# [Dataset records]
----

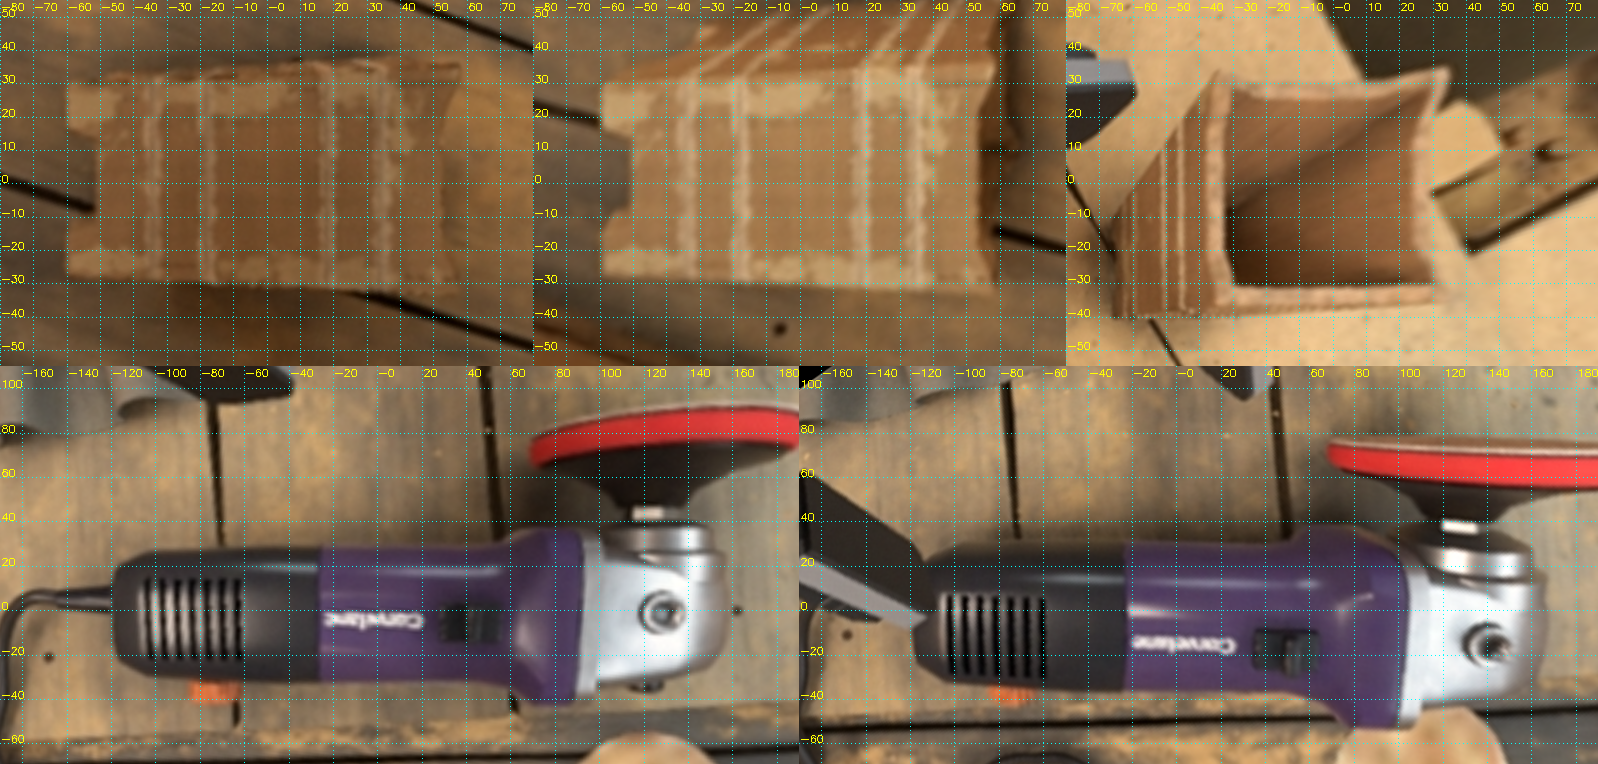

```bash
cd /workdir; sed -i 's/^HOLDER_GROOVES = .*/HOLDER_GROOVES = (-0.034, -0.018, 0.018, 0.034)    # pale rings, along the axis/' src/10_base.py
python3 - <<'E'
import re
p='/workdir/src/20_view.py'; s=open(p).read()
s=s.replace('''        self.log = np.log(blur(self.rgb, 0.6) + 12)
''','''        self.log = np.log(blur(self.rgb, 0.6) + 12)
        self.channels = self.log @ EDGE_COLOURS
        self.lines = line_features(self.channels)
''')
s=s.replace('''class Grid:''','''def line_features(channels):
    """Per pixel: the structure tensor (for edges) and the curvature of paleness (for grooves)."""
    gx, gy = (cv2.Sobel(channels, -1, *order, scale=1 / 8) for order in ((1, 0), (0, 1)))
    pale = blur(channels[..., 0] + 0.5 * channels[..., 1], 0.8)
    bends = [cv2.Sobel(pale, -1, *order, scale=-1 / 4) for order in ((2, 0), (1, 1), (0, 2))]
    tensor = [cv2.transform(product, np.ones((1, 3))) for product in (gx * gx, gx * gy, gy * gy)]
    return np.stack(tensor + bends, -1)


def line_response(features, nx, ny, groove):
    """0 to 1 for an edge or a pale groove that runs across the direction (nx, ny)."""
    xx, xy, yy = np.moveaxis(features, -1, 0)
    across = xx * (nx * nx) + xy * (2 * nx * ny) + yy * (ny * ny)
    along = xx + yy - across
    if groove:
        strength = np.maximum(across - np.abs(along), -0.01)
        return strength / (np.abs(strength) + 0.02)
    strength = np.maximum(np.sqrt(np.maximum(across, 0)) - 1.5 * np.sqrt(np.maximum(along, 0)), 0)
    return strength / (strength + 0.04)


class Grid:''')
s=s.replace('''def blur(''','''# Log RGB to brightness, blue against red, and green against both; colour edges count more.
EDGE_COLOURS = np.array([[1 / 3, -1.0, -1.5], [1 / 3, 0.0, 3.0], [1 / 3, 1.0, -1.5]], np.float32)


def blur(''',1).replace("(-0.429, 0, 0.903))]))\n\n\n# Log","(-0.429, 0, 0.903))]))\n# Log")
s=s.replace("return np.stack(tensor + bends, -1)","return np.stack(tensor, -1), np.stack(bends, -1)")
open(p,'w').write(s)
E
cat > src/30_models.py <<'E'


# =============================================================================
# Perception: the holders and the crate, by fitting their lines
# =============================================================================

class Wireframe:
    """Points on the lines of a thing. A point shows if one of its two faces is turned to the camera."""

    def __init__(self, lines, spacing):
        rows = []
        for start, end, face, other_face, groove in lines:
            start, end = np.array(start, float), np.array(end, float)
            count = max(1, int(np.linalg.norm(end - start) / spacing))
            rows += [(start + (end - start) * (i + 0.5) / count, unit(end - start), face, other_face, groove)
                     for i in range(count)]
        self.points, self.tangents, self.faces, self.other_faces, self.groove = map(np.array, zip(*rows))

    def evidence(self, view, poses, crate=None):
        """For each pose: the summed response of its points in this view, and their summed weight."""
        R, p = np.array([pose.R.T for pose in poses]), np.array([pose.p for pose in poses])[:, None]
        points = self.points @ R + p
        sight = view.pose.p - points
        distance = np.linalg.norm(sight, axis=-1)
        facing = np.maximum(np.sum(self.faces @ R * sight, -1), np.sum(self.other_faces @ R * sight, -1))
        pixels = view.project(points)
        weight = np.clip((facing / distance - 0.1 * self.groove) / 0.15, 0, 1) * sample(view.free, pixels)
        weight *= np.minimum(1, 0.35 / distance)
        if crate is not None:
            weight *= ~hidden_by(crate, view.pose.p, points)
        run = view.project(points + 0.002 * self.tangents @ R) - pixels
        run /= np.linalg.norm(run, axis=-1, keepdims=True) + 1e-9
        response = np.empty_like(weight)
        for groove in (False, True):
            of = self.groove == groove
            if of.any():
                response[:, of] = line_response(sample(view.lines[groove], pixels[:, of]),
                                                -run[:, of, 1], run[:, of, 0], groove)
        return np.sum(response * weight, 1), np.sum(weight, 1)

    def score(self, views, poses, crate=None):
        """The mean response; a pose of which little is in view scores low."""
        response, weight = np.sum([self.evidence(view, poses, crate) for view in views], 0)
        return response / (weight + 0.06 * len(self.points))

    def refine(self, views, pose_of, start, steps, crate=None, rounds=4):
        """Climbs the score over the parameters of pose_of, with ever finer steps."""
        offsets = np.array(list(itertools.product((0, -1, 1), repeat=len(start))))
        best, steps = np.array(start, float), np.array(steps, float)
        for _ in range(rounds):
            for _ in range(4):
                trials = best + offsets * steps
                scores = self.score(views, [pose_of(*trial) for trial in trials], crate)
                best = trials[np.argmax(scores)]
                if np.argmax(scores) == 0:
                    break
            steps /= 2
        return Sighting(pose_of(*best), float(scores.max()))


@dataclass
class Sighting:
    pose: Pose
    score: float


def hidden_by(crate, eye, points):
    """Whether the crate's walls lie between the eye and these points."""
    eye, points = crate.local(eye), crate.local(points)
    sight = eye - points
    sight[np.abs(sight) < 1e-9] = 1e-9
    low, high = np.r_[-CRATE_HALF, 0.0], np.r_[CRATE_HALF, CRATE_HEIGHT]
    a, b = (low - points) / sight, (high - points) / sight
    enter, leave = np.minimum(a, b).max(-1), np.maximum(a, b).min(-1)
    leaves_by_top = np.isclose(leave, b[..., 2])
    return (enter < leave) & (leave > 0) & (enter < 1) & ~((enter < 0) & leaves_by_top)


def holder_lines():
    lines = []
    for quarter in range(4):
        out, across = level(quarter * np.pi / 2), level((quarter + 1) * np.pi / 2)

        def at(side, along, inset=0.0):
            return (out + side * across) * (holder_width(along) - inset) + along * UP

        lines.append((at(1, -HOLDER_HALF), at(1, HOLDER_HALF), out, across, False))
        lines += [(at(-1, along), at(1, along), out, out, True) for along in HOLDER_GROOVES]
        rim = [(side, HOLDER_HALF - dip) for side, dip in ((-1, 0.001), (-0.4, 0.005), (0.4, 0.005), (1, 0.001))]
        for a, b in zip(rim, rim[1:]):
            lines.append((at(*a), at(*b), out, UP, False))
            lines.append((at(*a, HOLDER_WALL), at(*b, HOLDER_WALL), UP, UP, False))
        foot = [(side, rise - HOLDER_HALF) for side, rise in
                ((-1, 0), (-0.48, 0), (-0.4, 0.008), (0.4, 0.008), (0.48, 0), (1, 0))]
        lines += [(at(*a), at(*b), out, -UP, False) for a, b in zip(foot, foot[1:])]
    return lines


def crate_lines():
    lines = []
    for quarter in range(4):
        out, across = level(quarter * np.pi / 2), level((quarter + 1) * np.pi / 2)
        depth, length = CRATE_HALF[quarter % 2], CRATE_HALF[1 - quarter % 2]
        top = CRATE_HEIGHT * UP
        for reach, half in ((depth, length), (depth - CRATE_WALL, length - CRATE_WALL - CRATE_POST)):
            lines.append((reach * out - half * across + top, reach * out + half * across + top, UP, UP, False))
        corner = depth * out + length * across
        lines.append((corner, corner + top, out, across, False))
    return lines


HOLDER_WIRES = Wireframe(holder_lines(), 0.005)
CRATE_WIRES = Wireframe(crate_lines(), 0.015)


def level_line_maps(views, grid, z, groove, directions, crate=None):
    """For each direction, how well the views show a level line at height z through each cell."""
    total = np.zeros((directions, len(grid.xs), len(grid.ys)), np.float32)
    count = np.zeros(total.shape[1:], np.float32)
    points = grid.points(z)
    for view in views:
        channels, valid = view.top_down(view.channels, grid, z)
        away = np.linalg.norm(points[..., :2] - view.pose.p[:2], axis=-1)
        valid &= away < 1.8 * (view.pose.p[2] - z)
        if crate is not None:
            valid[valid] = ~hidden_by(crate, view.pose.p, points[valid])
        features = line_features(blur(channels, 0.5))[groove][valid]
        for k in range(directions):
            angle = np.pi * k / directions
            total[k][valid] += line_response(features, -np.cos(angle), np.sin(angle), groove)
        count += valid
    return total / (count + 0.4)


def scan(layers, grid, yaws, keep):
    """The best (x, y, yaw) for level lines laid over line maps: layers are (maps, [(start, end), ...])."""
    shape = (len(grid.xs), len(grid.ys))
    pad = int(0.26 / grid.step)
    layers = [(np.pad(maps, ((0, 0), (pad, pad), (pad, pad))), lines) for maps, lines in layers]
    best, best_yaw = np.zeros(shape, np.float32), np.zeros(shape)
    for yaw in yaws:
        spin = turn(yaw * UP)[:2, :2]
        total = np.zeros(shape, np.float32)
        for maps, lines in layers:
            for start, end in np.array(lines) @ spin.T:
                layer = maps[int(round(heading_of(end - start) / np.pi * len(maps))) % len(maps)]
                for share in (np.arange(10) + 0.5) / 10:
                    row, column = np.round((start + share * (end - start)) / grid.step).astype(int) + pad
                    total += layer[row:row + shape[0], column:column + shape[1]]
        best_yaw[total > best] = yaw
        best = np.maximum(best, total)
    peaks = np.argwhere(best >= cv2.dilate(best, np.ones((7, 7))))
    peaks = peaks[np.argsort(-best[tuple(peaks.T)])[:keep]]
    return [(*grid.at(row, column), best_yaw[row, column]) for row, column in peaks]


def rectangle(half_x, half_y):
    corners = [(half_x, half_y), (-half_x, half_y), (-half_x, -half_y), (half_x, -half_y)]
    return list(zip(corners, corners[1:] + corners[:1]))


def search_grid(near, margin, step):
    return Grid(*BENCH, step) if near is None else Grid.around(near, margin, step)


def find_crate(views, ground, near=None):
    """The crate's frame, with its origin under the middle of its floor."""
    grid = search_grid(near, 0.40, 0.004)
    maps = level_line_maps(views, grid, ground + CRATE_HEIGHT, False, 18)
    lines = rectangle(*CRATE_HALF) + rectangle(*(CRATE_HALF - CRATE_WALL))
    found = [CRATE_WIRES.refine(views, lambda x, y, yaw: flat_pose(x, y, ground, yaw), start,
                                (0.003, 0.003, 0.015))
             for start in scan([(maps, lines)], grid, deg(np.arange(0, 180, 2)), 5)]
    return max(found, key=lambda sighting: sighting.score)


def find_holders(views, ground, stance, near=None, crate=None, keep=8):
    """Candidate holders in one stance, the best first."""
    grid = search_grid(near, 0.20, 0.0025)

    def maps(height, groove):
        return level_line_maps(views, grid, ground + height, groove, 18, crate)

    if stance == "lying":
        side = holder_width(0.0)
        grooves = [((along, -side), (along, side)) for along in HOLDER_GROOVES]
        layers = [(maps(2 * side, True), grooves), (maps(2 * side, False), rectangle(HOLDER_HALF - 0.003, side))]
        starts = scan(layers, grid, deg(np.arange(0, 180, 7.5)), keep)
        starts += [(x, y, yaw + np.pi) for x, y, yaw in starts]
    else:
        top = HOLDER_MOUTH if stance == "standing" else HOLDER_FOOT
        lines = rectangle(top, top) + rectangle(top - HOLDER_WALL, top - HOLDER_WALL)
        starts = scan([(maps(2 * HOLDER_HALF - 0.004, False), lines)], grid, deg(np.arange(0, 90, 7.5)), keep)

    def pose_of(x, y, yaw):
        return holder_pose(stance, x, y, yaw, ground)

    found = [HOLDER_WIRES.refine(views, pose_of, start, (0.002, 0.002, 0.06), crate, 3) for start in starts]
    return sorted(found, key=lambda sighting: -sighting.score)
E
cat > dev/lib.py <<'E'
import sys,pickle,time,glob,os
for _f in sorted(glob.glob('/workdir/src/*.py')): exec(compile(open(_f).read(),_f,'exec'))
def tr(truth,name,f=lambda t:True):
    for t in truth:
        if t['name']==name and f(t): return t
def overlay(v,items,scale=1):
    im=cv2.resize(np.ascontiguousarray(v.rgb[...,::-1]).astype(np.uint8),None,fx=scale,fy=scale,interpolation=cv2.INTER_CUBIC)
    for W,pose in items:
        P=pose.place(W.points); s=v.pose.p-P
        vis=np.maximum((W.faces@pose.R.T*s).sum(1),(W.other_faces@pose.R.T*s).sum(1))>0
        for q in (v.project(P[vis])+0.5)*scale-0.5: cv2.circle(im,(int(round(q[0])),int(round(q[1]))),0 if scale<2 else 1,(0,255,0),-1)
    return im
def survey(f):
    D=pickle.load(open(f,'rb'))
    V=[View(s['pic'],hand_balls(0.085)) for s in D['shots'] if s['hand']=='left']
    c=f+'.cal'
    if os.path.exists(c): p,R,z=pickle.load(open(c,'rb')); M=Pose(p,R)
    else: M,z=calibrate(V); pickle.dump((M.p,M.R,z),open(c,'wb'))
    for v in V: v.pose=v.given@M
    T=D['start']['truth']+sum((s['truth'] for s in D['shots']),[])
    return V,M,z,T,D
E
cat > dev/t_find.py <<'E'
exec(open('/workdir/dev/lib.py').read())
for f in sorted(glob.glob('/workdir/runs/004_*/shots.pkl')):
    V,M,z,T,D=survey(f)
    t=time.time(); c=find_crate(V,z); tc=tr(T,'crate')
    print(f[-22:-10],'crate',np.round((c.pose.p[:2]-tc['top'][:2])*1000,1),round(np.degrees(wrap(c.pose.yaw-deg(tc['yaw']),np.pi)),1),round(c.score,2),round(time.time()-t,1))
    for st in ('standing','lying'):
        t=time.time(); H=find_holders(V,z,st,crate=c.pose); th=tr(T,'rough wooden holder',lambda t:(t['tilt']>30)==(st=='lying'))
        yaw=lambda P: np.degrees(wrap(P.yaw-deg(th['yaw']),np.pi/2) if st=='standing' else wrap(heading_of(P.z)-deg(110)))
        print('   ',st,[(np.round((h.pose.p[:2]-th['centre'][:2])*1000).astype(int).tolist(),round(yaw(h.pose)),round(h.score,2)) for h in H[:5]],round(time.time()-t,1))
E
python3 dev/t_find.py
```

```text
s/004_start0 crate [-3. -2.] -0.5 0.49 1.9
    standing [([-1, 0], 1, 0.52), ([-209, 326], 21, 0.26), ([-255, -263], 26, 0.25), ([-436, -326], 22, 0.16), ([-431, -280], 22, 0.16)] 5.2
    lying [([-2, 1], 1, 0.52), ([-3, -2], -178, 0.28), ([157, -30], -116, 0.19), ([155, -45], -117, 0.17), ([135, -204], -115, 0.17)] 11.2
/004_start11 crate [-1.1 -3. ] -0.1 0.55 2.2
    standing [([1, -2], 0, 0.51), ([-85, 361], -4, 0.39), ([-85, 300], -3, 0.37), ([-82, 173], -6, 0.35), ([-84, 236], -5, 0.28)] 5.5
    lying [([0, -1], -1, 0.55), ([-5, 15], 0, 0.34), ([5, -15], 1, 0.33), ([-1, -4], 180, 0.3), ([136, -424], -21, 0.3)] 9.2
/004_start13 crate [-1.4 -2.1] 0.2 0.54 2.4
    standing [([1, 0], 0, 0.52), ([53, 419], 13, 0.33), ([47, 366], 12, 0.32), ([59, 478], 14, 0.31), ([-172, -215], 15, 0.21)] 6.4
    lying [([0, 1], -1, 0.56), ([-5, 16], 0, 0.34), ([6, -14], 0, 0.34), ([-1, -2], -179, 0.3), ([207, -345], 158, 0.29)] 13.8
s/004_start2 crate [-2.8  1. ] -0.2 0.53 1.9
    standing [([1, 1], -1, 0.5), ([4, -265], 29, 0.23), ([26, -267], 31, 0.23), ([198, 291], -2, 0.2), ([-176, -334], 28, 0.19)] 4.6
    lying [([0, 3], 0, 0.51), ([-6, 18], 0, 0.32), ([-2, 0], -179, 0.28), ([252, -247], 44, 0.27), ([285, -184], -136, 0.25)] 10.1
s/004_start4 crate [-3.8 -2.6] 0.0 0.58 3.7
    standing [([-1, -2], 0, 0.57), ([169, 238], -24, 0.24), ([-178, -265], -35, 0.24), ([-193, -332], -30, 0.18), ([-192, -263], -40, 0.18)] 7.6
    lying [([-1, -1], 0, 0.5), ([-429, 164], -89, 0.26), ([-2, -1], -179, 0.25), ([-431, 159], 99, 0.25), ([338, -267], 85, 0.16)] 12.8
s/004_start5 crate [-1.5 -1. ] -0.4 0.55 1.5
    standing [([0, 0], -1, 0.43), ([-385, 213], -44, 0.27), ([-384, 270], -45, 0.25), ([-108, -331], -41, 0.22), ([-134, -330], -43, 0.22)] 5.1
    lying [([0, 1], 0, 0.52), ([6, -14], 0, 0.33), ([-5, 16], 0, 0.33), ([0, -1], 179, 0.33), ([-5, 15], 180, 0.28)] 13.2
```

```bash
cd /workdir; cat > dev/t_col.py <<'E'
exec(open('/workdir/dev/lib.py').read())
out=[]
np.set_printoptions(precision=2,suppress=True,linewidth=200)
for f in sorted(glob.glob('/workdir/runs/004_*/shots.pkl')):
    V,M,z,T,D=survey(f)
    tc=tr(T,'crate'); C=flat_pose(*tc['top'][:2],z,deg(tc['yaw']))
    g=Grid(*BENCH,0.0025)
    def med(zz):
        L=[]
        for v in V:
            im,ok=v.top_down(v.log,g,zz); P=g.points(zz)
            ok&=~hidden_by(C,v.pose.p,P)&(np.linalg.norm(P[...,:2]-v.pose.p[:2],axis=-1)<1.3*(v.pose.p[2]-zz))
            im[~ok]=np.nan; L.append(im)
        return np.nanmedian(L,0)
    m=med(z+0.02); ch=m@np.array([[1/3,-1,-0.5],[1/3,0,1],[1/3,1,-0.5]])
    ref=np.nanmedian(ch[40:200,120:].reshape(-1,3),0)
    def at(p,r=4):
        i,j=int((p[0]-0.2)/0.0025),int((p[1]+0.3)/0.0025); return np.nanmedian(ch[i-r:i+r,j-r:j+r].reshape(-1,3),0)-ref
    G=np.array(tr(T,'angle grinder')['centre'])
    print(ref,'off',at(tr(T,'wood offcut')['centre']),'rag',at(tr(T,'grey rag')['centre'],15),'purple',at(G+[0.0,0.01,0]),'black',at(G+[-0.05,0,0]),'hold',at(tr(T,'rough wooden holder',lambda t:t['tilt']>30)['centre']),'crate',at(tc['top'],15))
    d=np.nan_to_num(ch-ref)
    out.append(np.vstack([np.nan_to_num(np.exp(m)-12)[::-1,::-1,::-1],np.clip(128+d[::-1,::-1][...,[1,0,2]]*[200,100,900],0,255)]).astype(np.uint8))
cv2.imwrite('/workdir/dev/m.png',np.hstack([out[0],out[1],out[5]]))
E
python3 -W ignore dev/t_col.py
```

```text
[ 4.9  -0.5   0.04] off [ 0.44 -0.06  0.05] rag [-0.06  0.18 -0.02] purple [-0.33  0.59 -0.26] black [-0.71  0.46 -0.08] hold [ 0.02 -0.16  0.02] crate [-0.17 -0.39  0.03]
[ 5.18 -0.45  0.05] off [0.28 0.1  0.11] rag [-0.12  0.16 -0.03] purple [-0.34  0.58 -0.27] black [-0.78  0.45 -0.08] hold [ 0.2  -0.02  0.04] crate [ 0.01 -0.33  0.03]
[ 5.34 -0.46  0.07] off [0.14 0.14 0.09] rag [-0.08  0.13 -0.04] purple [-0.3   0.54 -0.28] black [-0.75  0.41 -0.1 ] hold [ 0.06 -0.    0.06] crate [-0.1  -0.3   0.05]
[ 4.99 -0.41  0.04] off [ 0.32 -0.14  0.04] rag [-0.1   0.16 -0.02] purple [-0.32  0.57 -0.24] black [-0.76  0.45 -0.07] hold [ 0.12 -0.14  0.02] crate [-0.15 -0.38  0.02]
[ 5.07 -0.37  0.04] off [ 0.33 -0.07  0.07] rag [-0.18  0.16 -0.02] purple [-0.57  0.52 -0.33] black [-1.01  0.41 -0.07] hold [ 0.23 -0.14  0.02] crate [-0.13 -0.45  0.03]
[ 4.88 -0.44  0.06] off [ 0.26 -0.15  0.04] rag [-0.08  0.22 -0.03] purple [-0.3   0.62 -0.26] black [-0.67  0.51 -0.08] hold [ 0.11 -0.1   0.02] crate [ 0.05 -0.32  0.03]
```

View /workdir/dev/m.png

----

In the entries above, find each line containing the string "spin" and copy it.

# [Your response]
        spin = turn(yaw * UP)[:2, :2]
            for start, end in np.array(lines) @ spin.T:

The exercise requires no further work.